Should drunk drivers get the death penalty if they kill someone?
Why don’t you just go back and read the thread you started in April on this very topic?
https://boards.straightdope.com/sdmb/showthread.php?t=874356
I think they should be convicted of pre-meditated murder. But death penalty is a bit much as well as outdated.
Anyone drunk driving should similarly lose their license and driving ability for life… and their car confiscated as a dangerous weapon. There is 0 reason to be drunk driving any longer. If they need a car for their location, they are welcome to move rather than walk.
So while I agree strongly that most drinking and driving offenses need to have greatly increased penalties, killing someone is never the right solution.
No, but because I oppose the death penalty in general not because I think “That’s too harsh of a punishment” just for this *specific *crime.
Nobody should get the death penalty.
If they have driven drunk repeatedly before, ***and ***have a long history of legal trouble because of it, ***and ***have already harmed pedestrians before while driving drunk, ***and ***are unrepentant about DUI ***and ***say they’d do it again, no remorse - then maybe, yes.
Thing is, you’re driving on a dark stormy night, changing the radio station, and someone wearing dark clothing emerges from the bushes and runs across the street. You hit that person and kill them. It’s a tragic accident. Do the exact the same thing, and blow a smidge above the per se limit, and it’s a vehicular homicide.
Is that “difference” worth another life?
I’m glad you vote against the death penalty for drunken drivers who kill someone, but I’m sorry, a premeditated murder charge is also wrong. Premeditated murder means the perpetrator planned to kill someone. I do not believe drunken drivers plan to kill their victims. Yes, they are aware drunken driving can kill someone, but that’s not the same as malevolently planning to kill a person.
Sure, as long as we also execute people when people cause a deadly accident and had been:
- Texting
- Changing the radio station
- Stressed after a long day at work
- Operating with less than a full 8 hours of sleep
- Yelling at the kids in the back seat
- Over the age of 60
In all these cases, there is a clear reduction in driving performance compared to the baseline and yet the driver chooses to operate heavy machinery anyway. Clearly, they deserve the death penalty if they choose to put other lives at risk for their own convenience. Or not.
I do in fact think that extra penalties are deserved (including loss of license) when a person shows a willful indifference to the safety of others through actions like drinking and driving. And that the same is true of people that text and drive, or drive when underslept, etc.

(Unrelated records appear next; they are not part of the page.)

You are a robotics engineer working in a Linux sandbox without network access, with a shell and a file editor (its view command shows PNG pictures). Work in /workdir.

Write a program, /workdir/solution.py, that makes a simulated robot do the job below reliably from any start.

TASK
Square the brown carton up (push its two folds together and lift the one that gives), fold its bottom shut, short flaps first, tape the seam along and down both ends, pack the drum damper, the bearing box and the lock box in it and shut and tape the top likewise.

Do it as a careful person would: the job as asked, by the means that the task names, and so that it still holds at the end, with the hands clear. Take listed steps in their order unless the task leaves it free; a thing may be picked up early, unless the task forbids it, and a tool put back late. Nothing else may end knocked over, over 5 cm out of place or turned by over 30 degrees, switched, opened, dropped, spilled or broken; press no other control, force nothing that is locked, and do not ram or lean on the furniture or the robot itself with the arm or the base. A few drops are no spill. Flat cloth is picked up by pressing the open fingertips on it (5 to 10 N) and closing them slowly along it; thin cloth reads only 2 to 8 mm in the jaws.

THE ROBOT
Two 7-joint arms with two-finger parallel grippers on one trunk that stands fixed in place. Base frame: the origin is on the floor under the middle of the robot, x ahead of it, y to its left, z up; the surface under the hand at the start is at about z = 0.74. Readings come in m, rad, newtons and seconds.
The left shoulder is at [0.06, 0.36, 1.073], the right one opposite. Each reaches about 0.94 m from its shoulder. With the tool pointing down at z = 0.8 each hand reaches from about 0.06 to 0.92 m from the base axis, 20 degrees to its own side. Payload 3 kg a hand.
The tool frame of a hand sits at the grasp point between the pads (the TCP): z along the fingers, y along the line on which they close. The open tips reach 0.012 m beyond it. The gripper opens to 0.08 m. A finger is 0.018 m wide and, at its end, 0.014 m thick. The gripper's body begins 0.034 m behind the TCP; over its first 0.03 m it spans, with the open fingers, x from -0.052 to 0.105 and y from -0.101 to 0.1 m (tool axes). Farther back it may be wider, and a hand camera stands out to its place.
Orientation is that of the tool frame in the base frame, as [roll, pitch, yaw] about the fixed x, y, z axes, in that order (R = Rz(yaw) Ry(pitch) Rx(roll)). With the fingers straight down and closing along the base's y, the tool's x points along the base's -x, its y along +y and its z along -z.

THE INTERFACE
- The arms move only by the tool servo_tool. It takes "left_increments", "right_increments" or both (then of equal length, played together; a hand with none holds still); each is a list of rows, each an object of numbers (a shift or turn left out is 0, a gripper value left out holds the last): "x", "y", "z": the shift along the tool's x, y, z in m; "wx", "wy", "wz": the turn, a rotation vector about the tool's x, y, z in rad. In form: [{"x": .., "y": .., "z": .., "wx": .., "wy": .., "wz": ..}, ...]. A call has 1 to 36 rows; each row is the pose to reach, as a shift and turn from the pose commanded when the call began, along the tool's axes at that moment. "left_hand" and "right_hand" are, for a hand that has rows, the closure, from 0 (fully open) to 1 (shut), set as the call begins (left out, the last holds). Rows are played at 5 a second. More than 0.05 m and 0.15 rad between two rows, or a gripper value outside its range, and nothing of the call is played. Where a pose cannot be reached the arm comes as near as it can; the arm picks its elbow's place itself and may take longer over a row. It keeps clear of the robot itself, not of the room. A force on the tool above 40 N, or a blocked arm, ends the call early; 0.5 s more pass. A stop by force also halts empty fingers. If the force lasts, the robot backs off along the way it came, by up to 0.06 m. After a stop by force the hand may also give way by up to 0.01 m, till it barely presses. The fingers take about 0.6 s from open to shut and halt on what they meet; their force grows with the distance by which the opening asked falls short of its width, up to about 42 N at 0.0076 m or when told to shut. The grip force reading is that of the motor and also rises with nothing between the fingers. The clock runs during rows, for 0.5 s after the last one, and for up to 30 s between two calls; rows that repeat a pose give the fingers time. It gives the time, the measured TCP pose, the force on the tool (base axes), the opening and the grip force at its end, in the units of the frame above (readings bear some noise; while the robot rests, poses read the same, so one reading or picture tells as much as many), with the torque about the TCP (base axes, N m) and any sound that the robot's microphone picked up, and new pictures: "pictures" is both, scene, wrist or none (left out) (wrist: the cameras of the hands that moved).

I would argue that someone texting and driving is more culpable than the drunk driver. We could argue that the drunk driver made bad decisions because of alcohol. The texting driver has no such excuse; fully sober and deciding not to drive anyway.
That last one makes no sense, because drivers in their 60s have the lowest accident rate of any age group. Even drivers over 80 have lower accident rate than teenage drivers.
All others you list (and drunk driving) should be prosecuted as 2nd degree murder, in my opinion. But I oppose the death penalty for any crime.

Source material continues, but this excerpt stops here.